Esta crônica foi feita originalment para a filial deste blog no ViajeAqui. Mas como o portal não tem mais links diretos para os posts, então vai aqui a transcrição integral.
Volta e meia eu me refiro a uma viagem de quatro meses que eu fiz pela Europa (não importa quando; você provavelmente não tinha nascido) como o meu "mochilão". Pois faltei com a verdade, meritíssimo. Menti – nunca é tarde para admitir.
Quer dizer: zanzei pela Europa durante quatro meses, sim, andei muito, comi pouco, enjoei de museu e igreja pro resto da vida – mas não, não carreguei nenhuma mochila. Minhas roupas viajaram a bordo de uma mala de tamanho médio, de couro falso, avermelhado, com fivela grande e sem rodinhas. (Não me pergunte por quê, mas não lembro de haver malas com rodinhas naquela época.)
Achei o trambolho no maleiro da minha mãe. Era uma das malas mais novinhas; ali havia malas do tempo das diligências. Aparentemente minha mãe jamais se desfez de mala nenhuma na vida. Talvez porque mala não seja coisa que você doe na campanha do agasalho. Pensando bem, empregadas e porteiros não pedem malas velhas (devem preferir as novas, e com razão). Malas velhas não cabem no lixo e provavelmente não justificam uma visita do Lar André Luís.
Pensa que eu me importava de mochilar pela Europa com uma mala? Nem um pouquinho. Simplesmente não me passava pela cabeça gastar nenhum dos 3.000 dólares que eu tinha para todos aqueles meses (o dólar valia 9 francos, 165 pesetas, quase uma libra!) numa mochila. E não pensei nisso nem nas incontáveis vezes em que precisei carregar a mala sem rodinha por quarteirões e mais quarteirões, subindo três andares de escada para perguntar se o hostal ou a pensione tinham vaga
(Está bem – de vez em quando eu deixava a mala desguarnecida no térreo – e talvez, inconscientemente, até torcesse para que roubassem a desgramada enquanto eu ia averiguar sobre preço e disponibilidade.)

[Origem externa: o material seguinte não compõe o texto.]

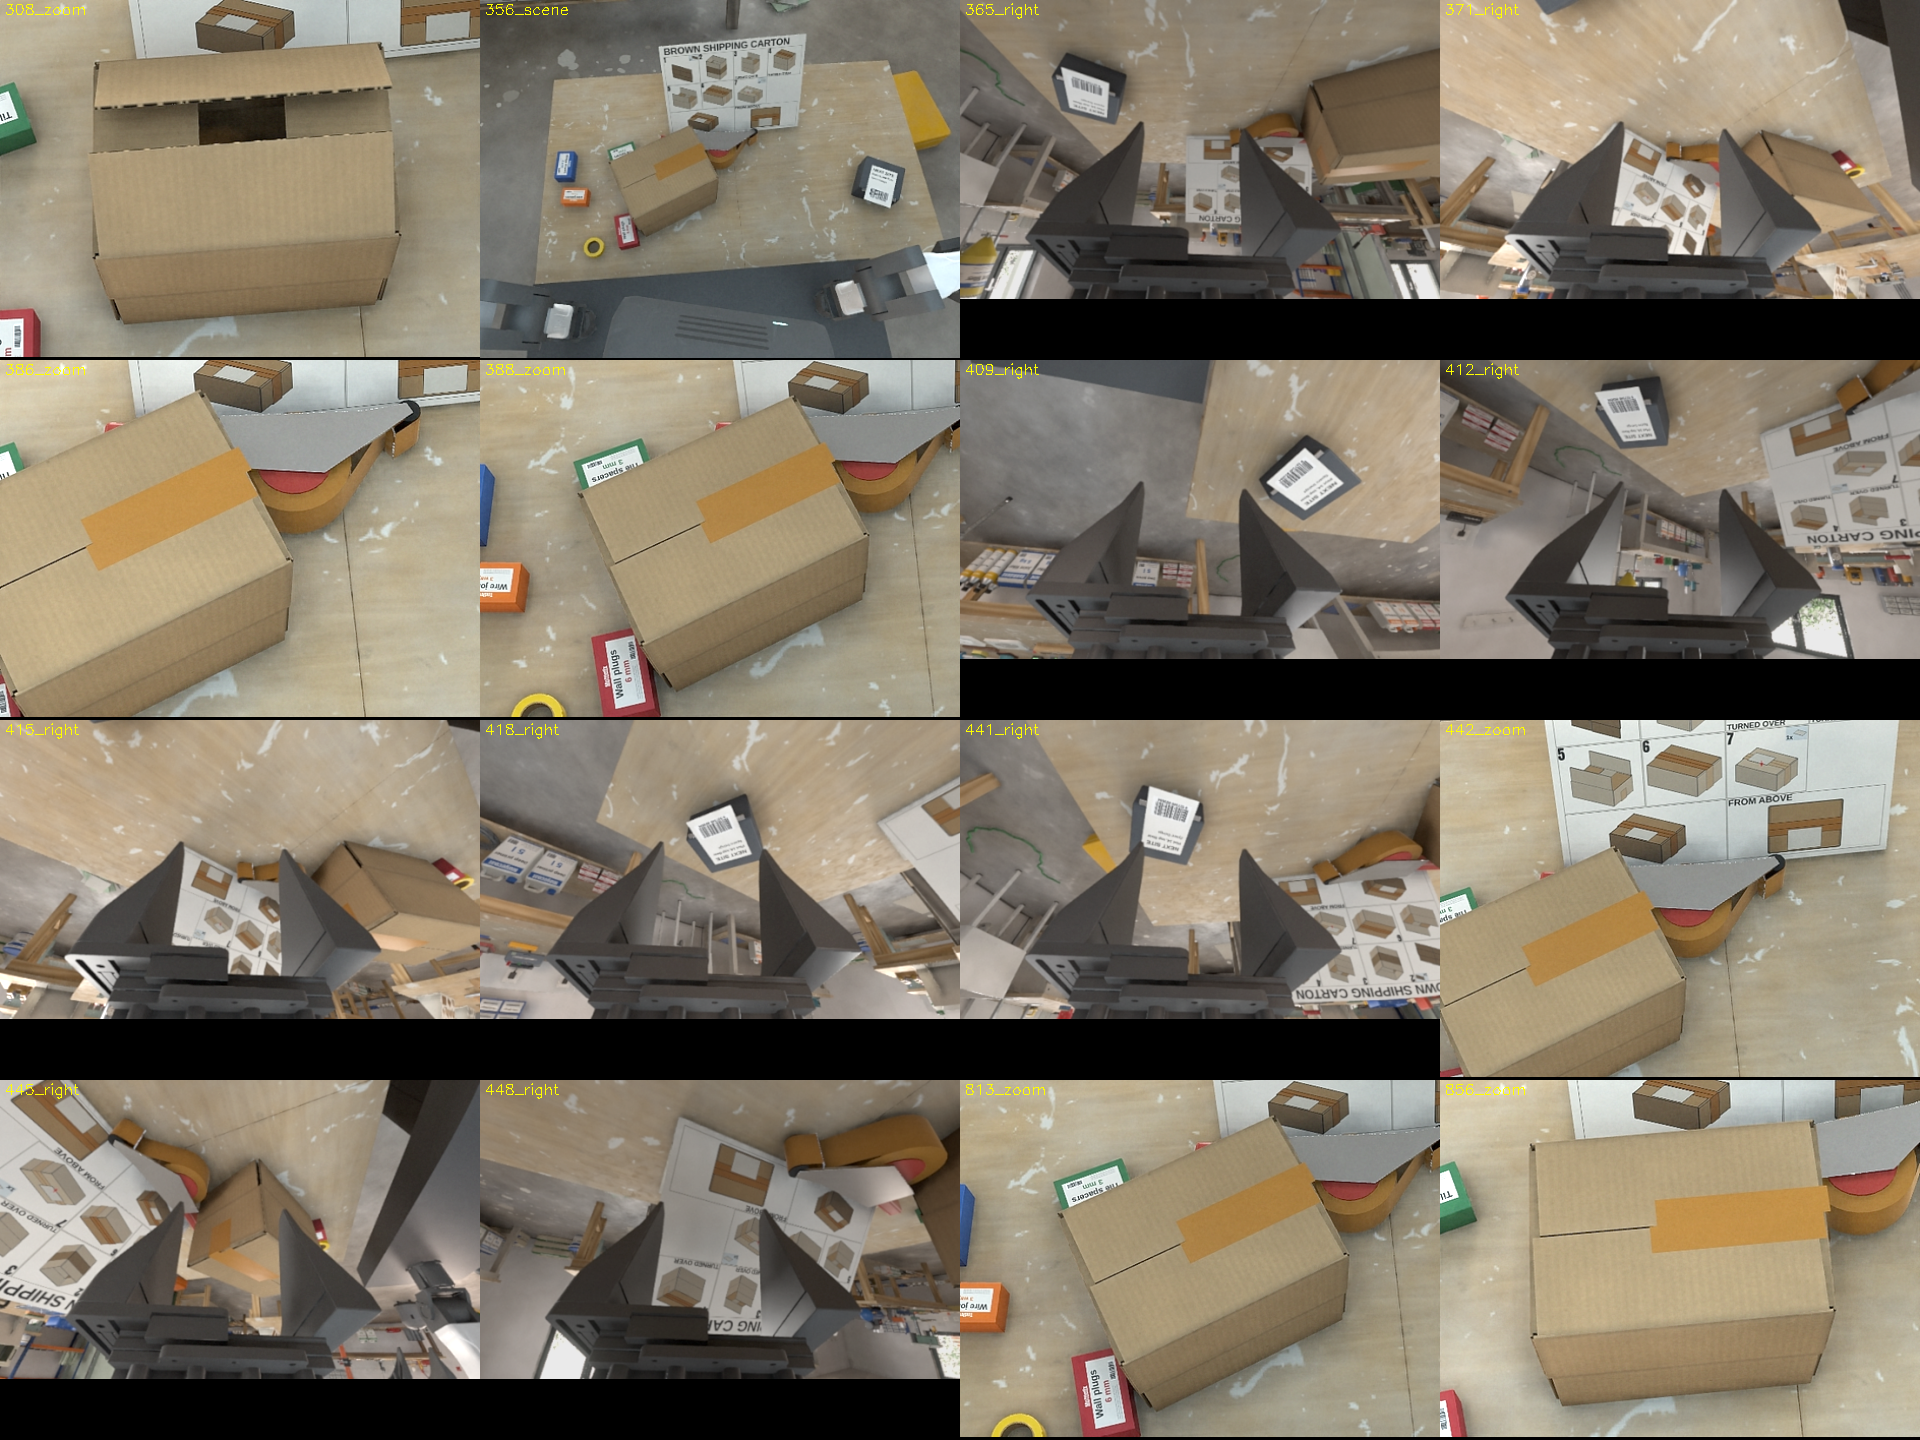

Pois não é que, mais de duas décadas depois, eu me vi escolhendo uma mochila para viajar?
Não uma mochila para carregar tralha, laptop ou equipamento fotográfico. Essas eu tenho e sempre usei. O que eu fui comprar foi uma mochila de carregar roupa, nécessaire, calçado. Uma mochila que ia substituir a mala numa viagem.
Foi esquisito. Eu não tenho cara, peso ou jeito de mochileiro. Não me entenda mal – adoraria ter. Mas entrei na loja me sentindo o maior dos impostores.
É lógico que eu não perguntei sobre compartimento do cantil ou lugar para pendurar o saco de dormir. Só fiz perguntas erradas.
- Eu queria uma maior, mas que deixassem subir no avião.
- Tem compartimento reforçado pra laptop?
- Uma que dê pra roupa, laptop e câmera você não tem?
Não tinha. Saí da loja com uma Deuter 28 litros, que acomoda quase – quase! – tudo o que eu preciso para caminhar da Ponta do Corumbau ao Arraial d'Ajuda pela areia, durante doze dias, dormindo em cinco vilarejos. A câmera e a zoom (e mais um monte de fios) vão numa mochilinha auxiliar que eu já tinha.
E aqui estou eu, de novo, no papel de falso mochileiro. Em vez do mochilão, duas mochilinhas. Se eu ver que vou cruzar com algum andarilho com uma mochila de verdade, juro que me escondo.